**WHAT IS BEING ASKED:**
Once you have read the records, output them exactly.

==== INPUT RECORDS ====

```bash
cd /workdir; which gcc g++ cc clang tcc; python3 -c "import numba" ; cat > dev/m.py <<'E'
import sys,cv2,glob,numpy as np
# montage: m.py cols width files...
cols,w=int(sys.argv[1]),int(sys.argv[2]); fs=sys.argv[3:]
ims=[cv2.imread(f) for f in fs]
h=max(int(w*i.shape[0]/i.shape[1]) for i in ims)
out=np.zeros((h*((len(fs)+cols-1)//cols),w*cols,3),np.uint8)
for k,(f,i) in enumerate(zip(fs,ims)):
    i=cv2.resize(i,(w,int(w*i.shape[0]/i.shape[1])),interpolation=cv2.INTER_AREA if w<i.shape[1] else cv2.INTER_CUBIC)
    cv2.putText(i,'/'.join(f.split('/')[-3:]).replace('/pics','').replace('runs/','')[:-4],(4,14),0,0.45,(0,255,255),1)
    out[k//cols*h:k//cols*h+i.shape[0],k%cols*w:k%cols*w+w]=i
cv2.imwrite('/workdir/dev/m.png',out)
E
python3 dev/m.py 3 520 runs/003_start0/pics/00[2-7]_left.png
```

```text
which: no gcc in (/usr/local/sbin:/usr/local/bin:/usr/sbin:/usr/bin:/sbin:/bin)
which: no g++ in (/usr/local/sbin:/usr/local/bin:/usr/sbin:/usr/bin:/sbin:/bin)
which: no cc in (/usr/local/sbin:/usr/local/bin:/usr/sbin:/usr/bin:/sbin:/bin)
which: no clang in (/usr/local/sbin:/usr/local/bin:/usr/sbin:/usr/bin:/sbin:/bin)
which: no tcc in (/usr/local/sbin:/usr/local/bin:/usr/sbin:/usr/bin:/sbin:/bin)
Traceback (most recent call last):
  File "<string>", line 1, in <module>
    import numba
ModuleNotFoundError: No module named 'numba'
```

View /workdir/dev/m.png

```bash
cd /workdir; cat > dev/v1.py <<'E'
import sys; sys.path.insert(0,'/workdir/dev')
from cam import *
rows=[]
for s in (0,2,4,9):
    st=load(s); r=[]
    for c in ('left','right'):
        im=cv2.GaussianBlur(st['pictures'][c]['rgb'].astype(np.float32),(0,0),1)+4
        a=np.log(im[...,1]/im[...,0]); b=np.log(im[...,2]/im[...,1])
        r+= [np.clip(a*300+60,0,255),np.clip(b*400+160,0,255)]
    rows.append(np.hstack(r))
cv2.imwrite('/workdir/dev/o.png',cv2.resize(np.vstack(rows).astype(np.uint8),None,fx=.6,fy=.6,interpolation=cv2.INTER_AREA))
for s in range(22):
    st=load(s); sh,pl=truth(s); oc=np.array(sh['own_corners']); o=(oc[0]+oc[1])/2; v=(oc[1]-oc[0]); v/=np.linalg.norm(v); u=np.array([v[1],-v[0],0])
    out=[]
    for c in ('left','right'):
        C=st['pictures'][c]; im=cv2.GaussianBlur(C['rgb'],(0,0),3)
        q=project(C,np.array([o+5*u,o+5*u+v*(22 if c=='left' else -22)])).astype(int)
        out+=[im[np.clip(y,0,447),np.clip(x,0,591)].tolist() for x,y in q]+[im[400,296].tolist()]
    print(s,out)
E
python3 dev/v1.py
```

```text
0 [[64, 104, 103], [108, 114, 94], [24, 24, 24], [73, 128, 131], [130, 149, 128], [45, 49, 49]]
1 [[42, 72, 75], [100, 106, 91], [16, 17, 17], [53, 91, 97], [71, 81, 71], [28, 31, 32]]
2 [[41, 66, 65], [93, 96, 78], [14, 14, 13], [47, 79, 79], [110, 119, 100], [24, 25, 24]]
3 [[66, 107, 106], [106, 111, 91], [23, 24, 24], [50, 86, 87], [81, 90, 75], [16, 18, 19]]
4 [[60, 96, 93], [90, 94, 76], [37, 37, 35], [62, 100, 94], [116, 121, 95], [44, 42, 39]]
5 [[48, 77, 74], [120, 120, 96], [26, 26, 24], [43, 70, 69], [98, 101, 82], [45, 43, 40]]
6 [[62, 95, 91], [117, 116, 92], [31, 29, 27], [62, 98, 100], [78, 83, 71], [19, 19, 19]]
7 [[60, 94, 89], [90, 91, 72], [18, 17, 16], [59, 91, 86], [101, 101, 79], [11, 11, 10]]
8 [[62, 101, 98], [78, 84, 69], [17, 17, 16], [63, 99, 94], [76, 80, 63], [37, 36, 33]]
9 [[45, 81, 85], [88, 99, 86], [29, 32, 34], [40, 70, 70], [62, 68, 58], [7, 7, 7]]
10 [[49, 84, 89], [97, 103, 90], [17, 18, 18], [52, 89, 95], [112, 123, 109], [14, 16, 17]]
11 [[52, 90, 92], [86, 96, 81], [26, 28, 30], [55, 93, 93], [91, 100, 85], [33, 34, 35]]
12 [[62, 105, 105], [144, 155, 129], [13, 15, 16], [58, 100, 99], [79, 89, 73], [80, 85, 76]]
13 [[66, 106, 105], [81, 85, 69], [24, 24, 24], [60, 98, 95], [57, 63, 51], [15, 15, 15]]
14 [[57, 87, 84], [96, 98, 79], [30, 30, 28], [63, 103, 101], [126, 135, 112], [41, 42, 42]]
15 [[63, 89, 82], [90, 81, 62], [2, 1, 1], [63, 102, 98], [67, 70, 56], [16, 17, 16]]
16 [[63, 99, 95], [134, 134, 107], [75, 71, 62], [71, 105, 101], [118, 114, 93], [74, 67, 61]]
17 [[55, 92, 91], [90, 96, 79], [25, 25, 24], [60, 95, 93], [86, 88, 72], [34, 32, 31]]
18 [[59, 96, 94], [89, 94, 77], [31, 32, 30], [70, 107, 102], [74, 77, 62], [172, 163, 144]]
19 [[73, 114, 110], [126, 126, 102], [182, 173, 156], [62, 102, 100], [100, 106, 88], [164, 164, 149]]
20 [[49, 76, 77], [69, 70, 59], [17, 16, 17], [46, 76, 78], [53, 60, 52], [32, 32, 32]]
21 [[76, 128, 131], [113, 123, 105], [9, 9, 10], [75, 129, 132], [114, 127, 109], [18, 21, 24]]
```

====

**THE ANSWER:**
```bash
cd /workdir; which gcc g++ cc clang tcc; python3 -c "import numba" ; cat > dev/m.py <<'E'
import sys,cv2,glob,numpy as np
# montage: m.py cols width files...
cols,w=int(sys.argv[1]),int(sys.argv[2]); fs=sys.argv[3:]
ims=[cv2.imread(f) for f in fs]
h=max(int(w*i.shape[0]/i.shape[1]) for i in ims)
out=np.zeros((h*((len(fs)+cols-1)//cols),w*cols,3),np.uint8)
for k,(f,i) in enumerate(zip(fs,ims)):
    i=cv2.resize(i,(w,int(w*i.shape[0]/i.shape[1])),interpolation=cv2.INTER_AREA if w<i.shape[1] else cv2.INTER_CUBIC)
    cv2.putText(i,'/'.join(f.split('/')[-3:]).replace('/pics','').replace('runs/','')[:-4],(4,14),0,0.45,(0,255,255),1)
    out[k//cols*h:k//cols*h+i.shape[0],k%cols*w:k%cols*w+w]=i
cv2.imwrite('/workdir/dev/m.png',out)
E
python3 dev/m.py 3 520 runs/003_start0/pics/00[2-7]_left.png
```

```text
which: no gcc in (/usr/local/sbin:/usr/local/bin:/usr/sbin:/usr/bin:/sbin:/bin)
which: no g++ in (/usr/local/sbin:/usr/local/bin:/usr/sbin:/usr/bin:/sbin:/bin)
which: no cc in (/usr/local/sbin:/usr/local/bin:/usr/sbin:/usr/bin:/sbin:/bin)
which: no clang in (/usr/local/sbin:/usr/local/bin:/usr/sbin:/usr/bin:/sbin:/bin)
which: no tcc in (/usr/local/sbin:/usr/local/bin:/usr/sbin:/usr/bin:/sbin:/bin)
Traceback (most recent call last):
  File "<string>", line 1, in <module>
    import numba
ModuleNotFoundError: No module named 'numba'
```

View /workdir/dev/m.png

```bash
cd /workdir; cat > dev/v1.py <<'E'
import sys; sys.path.insert(0,'/workdir/dev')
from cam import *
rows=[]
for s in (0,2,4,9):
    st=load(s); r=[]
    for c in ('left','right'):
        im=cv2.GaussianBlur(st['pictures'][c]['rgb'].astype(np.float32),(0,0),1)+4
        a=np.log(im[...,1]/im[...,0]); b=np.log(im[...,2]/im[...,1])
        r+= [np.clip(a*300+60,0,255),np.clip(b*400+160,0,255)]
    rows.append(np.hstack(r))
cv2.imwrite('/workdir/dev/o.png',cv2.resize(np.vstack(rows).astype(np.uint8),None,fx=.6,fy=.6,interpolation=cv2.INTER_AREA))
for s in range(22):
    st=load(s); sh,pl=truth(s); oc=np.array(sh['own_corners']); o=(oc[0]+oc[1])/2; v=(oc[1]-oc[0]); v/=np.linalg.norm(v); u=np.array([v[1],-v[0],0])
    out=[]
    for c in ('left','right'):
        C=st['pictures'][c]; im=cv2.GaussianBlur(C['rgb'],(0,0),3)
        q=project(C,np.array([o+5*u,o+5*u+v*(22 if c=='left' else -22)])).astype(int)
        out+=[im[np.clip(y,0,447),np.clip(x,0,591)].tolist() for x,y in q]+[im[400,296].tolist()]
    print(s,out)
E
python3 dev/v1.py
```

```text
0 [[64, 104, 103], [108, 114, 94], [24, 24, 24], [73, 128, 131], [130, 149, 128], [45, 49, 49]]
1 [[42, 72, 75], [100, 106, 91], [16, 17, 17], [53, 91, 97], [71, 81, 71], [28, 31, 32]]
2 [[41, 66, 65], [93, 96, 78], [14, 14, 13], [47, 79, 79], [110, 119, 100], [24, 25, 24]]
3 [[66, 107, 106], [106, 111, 91], [23, 24, 24], [50, 86, 87], [81, 90, 75], [16, 18, 19]]
4 [[60, 96, 93], [90, 94, 76], [37, 37, 35], [62, 100, 94], [116, 121, 95], [44, 42, 39]]
5 [[48, 77, 74], [120, 120, 96], [26, 26, 24], [43, 70, 69], [98, 101, 82], [45, 43, 40]]
6 [[62, 95, 91], [117, 116, 92], [31, 29, 27], [62, 98, 100], [78, 83, 71], [19, 19, 19]]
7 [[60, 94, 89], [90, 91, 72], [18, 17, 16], [59, 91, 86], [101, 101, 79], [11, 11, 10]]
8 [[62, 101, 98], [78, 84, 69], [17, 17, 16], [63, 99, 94], [76, 80, 63], [37, 36, 33]]
9 [[45, 81, 85], [88, 99, 86], [29, 32, 34], [40, 70, 70], [62, 68, 58], [7, 7, 7]]
10 [[49, 84, 89], [97, 103, 90], [17, 18, 18], [52, 89, 95], [112, 123, 109], [14, 16, 17]]
11 [[52, 90, 92], [86, 96, 81], [26, 28, 30], [55, 93, 93], [91, 100, 85], [33, 34, 35]]
12 [[62, 105, 105], [144, 155, 129], [13, 15, 16], [58, 100, 99], [79, 89, 73], [80, 85, 76]]
13 [[66, 106, 105], [81, 85, 69], [24, 24, 24], [60, 98, 95], [57, 63, 51], [15, 15, 15]]
14 [[57, 87, 84], [96, 98, 79], [30, 30, 28], [63, 103, 101], [126, 135, 112], [41, 42, 42]]
15 [[63, 89, 82], [90, 81, 62], [2, 1, 1], [63, 102, 98], [67, 70, 56], [16, 17, 16]]
16 [[63, 99, 95], [134, 134, 107], [75, 71, 62], [71, 105, 101], [118, 114, 93], [74, 67, 61]]
17 [[55, 92, 91], [90, 96, 79], [25, 25, 24], [60, 95, 93], [86, 88, 72], [34, 32, 31]]
18 [[59, 96, 94], [89, 94, 77], [31, 32, 30], [70, 107, 102], [74, 77, 62], [172, 163, 144]]
19 [[73, 114, 110], [126, 126, 102], [182, 173, 156], [62, 102, 100], [100, 106, 88], [164, 164, 149]]
20 [[49, 76, 77], [69, 70, 59], [17, 16, 17], [46, 76, 78], [53, 60, 52], [32, 32, 32]]
21 [[76, 128, 131], [113, 123, 105], [9, 9, 10], [75, 129, 132], [114, 127, 109], [18, 21, 24]]
```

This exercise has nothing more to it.